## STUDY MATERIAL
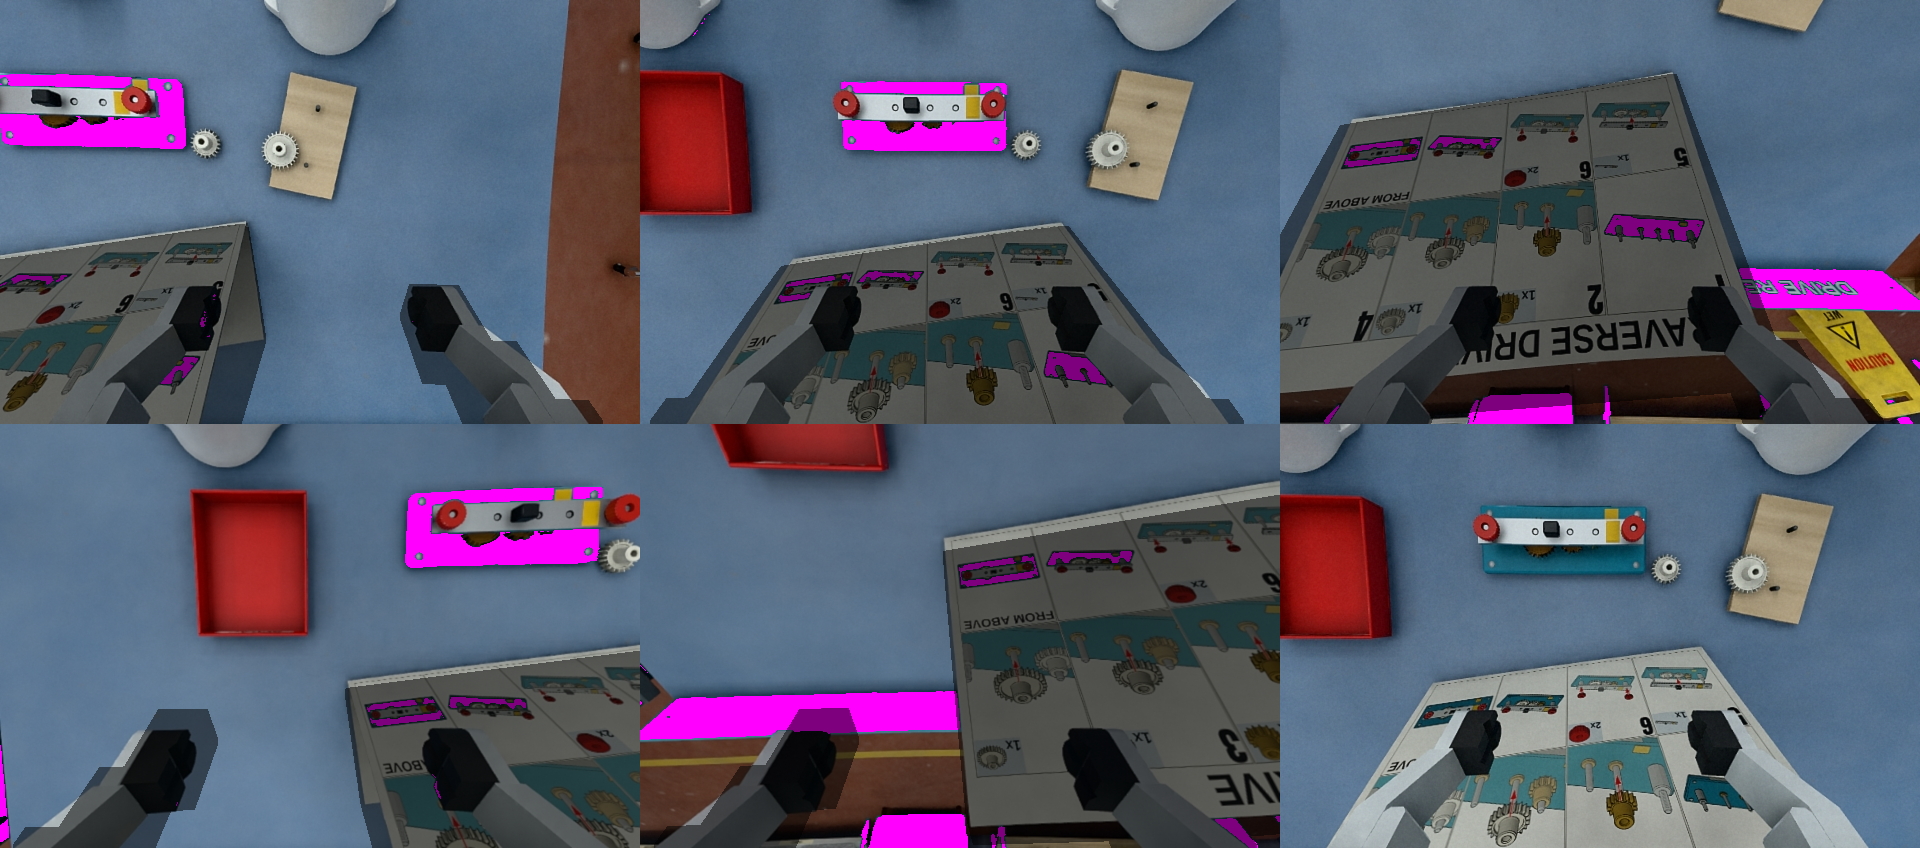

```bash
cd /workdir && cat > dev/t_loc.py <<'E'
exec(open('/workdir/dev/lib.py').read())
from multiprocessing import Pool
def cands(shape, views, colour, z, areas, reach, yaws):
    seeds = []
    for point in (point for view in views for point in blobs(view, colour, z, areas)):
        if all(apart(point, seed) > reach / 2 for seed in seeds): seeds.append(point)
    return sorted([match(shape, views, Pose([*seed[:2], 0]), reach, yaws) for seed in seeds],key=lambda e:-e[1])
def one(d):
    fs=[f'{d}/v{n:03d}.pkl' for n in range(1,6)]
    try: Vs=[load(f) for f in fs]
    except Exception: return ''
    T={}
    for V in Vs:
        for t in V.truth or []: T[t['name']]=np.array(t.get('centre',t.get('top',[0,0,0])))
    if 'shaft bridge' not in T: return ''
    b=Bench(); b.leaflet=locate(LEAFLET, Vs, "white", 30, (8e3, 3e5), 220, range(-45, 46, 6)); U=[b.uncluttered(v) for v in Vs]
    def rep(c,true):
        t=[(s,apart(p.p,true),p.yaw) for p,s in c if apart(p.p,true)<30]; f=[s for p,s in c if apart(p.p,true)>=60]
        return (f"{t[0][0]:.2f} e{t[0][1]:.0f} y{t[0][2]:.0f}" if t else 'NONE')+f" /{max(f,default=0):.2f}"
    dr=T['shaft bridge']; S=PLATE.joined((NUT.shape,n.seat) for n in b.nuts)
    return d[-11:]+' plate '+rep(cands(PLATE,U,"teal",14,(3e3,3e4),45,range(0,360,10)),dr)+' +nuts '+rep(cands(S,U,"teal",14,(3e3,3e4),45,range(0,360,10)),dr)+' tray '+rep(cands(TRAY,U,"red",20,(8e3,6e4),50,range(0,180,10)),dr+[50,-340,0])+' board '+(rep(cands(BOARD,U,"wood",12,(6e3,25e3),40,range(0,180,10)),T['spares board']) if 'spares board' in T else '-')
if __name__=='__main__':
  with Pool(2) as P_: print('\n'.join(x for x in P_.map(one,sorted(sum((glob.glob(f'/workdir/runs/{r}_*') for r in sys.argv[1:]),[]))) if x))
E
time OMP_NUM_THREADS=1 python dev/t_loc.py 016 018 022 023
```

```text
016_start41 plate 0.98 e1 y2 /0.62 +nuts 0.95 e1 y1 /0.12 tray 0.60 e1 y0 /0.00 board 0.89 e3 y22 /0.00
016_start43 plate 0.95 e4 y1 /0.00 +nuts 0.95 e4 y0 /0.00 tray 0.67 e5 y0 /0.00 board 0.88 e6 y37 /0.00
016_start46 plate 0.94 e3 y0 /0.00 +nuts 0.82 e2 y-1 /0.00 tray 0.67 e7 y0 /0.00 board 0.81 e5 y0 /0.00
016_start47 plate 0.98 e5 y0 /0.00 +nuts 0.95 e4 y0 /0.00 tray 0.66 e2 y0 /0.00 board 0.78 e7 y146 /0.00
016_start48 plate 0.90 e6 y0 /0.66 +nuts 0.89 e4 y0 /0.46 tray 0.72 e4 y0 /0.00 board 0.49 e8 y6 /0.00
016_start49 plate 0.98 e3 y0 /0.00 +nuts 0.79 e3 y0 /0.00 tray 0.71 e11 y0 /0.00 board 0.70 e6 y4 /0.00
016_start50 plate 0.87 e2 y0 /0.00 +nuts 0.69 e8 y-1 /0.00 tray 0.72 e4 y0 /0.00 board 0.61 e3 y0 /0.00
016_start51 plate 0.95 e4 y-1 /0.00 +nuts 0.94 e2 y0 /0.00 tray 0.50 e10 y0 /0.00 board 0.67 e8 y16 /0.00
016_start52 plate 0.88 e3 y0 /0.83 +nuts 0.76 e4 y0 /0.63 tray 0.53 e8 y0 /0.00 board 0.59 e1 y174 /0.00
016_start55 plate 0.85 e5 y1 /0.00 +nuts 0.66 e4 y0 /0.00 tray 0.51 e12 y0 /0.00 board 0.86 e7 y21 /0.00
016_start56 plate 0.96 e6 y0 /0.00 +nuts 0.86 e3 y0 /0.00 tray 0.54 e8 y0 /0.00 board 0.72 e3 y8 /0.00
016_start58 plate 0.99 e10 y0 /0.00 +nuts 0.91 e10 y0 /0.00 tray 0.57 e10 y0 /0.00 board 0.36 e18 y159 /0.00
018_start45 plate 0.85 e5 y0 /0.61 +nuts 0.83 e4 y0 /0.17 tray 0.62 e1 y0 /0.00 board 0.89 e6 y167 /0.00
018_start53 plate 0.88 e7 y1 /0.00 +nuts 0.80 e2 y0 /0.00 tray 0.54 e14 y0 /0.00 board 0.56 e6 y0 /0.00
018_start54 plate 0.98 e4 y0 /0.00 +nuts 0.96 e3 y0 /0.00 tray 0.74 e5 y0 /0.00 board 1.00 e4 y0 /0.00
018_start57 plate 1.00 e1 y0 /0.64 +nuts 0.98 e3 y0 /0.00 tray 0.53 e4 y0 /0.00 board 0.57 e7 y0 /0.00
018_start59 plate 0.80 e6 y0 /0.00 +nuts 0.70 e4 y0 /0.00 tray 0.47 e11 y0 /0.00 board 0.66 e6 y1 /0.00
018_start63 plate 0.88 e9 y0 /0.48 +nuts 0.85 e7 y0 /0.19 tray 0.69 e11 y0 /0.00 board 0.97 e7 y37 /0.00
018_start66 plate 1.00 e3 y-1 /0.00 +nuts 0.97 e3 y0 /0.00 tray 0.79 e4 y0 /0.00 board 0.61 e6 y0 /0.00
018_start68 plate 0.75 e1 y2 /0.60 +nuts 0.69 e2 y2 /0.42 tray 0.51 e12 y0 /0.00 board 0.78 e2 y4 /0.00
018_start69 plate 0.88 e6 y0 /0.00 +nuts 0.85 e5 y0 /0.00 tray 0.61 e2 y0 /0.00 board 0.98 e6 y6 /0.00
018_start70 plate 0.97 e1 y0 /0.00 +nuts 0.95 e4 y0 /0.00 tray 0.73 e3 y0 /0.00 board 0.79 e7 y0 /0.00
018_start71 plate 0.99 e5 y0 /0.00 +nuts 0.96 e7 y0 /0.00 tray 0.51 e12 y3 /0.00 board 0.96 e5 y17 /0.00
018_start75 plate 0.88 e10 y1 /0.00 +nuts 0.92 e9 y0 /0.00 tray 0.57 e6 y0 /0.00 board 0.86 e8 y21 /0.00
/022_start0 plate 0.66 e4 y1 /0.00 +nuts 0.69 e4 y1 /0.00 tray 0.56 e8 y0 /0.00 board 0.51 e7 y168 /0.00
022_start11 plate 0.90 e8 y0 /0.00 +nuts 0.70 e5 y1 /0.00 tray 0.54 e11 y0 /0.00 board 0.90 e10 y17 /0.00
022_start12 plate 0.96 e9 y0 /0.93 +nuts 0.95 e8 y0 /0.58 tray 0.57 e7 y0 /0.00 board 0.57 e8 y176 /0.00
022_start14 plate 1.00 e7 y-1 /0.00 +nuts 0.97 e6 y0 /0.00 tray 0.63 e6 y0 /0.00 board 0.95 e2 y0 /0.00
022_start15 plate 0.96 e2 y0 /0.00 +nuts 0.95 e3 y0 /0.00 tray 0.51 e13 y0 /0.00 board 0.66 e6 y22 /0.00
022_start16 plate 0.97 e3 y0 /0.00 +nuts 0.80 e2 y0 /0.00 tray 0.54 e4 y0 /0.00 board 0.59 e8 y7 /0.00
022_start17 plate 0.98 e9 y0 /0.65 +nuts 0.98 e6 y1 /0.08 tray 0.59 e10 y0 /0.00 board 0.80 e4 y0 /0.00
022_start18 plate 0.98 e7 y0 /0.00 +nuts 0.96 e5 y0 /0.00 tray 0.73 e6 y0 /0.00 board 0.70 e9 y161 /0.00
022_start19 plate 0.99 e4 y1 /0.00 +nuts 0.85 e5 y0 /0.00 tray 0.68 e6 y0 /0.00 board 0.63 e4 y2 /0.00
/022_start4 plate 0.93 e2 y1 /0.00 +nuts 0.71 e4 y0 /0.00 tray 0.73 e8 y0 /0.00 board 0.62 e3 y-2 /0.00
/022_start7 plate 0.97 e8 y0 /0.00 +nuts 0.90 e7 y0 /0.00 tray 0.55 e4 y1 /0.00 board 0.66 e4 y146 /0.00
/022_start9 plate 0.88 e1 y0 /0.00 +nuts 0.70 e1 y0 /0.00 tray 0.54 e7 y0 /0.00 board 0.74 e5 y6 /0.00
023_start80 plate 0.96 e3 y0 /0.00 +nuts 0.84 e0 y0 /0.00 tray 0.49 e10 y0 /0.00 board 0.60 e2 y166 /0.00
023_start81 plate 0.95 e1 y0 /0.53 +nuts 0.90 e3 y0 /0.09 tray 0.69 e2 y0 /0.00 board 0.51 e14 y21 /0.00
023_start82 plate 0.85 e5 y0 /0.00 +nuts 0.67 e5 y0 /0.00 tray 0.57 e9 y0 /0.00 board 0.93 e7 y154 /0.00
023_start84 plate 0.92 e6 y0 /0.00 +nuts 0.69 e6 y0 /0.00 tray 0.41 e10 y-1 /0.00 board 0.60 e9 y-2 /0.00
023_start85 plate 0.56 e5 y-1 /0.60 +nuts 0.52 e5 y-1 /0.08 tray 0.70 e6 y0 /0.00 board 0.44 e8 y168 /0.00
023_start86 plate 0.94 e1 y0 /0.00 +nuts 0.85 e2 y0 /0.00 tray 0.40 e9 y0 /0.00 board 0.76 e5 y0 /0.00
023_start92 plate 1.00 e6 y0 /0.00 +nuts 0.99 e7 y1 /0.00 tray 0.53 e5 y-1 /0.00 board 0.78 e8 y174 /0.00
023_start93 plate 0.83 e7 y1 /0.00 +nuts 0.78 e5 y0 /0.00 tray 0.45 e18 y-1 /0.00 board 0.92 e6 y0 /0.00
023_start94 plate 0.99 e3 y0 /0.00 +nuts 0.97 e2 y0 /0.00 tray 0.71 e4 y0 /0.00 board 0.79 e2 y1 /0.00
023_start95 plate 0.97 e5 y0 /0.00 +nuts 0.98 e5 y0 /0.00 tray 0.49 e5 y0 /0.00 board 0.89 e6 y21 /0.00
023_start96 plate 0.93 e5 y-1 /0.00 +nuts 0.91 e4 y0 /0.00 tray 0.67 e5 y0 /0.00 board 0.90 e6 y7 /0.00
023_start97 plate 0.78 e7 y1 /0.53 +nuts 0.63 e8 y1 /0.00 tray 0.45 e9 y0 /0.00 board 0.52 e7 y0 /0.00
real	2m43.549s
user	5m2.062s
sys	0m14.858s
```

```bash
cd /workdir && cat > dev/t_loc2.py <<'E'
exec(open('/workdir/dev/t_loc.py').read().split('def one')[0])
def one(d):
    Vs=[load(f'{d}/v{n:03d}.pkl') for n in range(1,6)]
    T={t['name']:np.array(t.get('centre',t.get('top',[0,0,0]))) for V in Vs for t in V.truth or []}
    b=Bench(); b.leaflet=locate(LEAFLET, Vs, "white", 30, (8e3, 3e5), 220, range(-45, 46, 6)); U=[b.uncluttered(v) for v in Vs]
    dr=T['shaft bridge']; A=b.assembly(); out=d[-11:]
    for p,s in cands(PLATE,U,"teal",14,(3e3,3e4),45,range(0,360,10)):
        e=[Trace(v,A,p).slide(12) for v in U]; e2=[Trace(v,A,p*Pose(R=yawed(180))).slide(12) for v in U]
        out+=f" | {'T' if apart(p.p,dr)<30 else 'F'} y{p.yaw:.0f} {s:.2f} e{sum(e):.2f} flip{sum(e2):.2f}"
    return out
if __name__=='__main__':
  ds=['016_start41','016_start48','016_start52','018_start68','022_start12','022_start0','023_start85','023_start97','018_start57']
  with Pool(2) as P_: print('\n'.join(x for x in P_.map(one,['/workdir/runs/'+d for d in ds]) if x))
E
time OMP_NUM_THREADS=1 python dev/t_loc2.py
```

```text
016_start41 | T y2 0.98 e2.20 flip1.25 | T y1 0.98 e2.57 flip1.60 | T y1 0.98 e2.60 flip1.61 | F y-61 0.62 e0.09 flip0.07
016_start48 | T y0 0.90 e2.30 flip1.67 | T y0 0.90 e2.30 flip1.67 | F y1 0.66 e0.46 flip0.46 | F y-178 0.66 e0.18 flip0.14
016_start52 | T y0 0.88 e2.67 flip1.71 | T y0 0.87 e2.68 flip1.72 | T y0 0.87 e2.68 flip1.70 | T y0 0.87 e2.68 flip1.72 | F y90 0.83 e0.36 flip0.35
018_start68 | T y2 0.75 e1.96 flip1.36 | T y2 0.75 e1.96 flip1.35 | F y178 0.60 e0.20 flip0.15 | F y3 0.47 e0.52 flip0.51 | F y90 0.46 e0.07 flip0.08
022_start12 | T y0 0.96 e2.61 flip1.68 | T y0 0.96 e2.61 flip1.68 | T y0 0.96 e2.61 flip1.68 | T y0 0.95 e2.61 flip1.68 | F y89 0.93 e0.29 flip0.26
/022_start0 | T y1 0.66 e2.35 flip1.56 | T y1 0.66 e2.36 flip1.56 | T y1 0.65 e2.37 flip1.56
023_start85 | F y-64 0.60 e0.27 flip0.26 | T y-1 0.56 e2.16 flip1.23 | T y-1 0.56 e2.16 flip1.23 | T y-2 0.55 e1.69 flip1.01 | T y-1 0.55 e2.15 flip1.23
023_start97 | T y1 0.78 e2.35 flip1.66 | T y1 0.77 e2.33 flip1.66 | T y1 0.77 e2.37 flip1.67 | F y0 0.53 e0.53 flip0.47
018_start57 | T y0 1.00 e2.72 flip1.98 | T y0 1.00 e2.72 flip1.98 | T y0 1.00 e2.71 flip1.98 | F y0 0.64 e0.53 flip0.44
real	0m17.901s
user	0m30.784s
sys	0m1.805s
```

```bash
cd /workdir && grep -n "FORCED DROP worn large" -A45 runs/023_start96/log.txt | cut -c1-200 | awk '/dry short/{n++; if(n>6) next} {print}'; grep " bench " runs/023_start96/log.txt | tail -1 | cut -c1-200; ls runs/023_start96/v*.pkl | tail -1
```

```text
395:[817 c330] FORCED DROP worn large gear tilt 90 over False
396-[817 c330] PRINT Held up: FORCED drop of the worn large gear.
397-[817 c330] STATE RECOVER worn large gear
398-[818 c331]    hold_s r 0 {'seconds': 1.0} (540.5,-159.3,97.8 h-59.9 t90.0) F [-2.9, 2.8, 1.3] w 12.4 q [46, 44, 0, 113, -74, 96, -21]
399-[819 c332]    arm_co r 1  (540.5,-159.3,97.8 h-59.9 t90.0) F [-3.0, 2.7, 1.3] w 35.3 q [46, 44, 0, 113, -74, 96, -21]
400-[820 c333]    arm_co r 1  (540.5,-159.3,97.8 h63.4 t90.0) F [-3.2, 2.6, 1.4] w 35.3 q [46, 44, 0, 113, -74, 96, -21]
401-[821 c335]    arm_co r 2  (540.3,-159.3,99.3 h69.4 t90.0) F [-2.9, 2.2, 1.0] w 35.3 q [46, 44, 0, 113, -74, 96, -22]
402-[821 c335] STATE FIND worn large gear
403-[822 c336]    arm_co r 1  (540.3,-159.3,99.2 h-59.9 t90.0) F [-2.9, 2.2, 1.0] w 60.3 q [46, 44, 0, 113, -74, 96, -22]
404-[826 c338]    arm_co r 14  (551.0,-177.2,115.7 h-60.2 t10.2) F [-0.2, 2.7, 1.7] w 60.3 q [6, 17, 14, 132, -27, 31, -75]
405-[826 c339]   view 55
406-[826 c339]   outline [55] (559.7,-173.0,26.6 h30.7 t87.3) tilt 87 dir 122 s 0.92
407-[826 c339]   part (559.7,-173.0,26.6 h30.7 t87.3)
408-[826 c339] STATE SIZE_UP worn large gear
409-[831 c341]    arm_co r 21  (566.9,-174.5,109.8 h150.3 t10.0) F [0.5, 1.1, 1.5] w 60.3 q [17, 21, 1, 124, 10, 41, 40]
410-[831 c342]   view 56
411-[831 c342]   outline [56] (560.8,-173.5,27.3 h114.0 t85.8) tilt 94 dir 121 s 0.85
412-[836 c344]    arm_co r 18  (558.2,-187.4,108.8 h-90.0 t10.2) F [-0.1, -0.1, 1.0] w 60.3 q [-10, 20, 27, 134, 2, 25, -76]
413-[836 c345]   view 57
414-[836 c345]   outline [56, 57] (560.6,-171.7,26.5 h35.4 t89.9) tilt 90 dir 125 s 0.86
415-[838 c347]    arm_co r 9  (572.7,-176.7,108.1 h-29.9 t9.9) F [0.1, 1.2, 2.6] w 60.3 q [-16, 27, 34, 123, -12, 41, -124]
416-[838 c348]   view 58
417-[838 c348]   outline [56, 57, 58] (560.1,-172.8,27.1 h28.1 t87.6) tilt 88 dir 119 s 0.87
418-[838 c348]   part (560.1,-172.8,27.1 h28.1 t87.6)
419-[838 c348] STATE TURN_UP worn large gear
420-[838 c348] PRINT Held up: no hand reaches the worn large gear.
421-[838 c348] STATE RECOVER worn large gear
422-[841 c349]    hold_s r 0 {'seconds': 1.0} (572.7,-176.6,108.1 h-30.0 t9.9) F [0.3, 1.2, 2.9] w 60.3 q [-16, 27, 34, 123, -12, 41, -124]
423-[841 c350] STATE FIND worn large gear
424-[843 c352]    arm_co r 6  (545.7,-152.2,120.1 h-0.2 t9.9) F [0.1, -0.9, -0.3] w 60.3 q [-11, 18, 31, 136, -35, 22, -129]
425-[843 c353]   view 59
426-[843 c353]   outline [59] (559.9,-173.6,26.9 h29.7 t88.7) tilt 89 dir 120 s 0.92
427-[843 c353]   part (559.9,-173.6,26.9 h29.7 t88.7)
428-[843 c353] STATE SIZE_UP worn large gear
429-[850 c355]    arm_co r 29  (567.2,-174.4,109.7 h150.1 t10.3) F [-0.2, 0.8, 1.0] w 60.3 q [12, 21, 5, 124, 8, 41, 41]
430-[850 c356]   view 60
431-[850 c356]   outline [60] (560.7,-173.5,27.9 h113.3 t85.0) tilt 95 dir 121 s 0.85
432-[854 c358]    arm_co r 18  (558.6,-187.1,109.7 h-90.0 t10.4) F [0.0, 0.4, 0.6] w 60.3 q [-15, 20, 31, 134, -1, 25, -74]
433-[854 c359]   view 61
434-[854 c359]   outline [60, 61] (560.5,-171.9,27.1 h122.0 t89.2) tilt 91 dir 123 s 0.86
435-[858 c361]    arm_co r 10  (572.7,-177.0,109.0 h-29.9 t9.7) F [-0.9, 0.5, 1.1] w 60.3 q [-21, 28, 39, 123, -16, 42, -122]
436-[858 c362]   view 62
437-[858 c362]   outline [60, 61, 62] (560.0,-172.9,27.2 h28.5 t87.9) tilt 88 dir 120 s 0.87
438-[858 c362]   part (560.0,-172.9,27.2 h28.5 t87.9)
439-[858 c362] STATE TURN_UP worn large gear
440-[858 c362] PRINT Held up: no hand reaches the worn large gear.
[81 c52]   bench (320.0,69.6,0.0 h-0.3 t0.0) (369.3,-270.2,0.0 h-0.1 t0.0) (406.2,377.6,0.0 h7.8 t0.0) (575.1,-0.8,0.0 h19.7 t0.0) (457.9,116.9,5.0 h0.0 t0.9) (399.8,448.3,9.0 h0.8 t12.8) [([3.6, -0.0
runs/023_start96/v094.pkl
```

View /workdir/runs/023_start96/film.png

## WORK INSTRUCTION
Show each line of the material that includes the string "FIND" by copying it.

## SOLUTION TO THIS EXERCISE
402-[821 c335] STATE FIND worn large gear
423-[841 c350] STATE FIND worn large gear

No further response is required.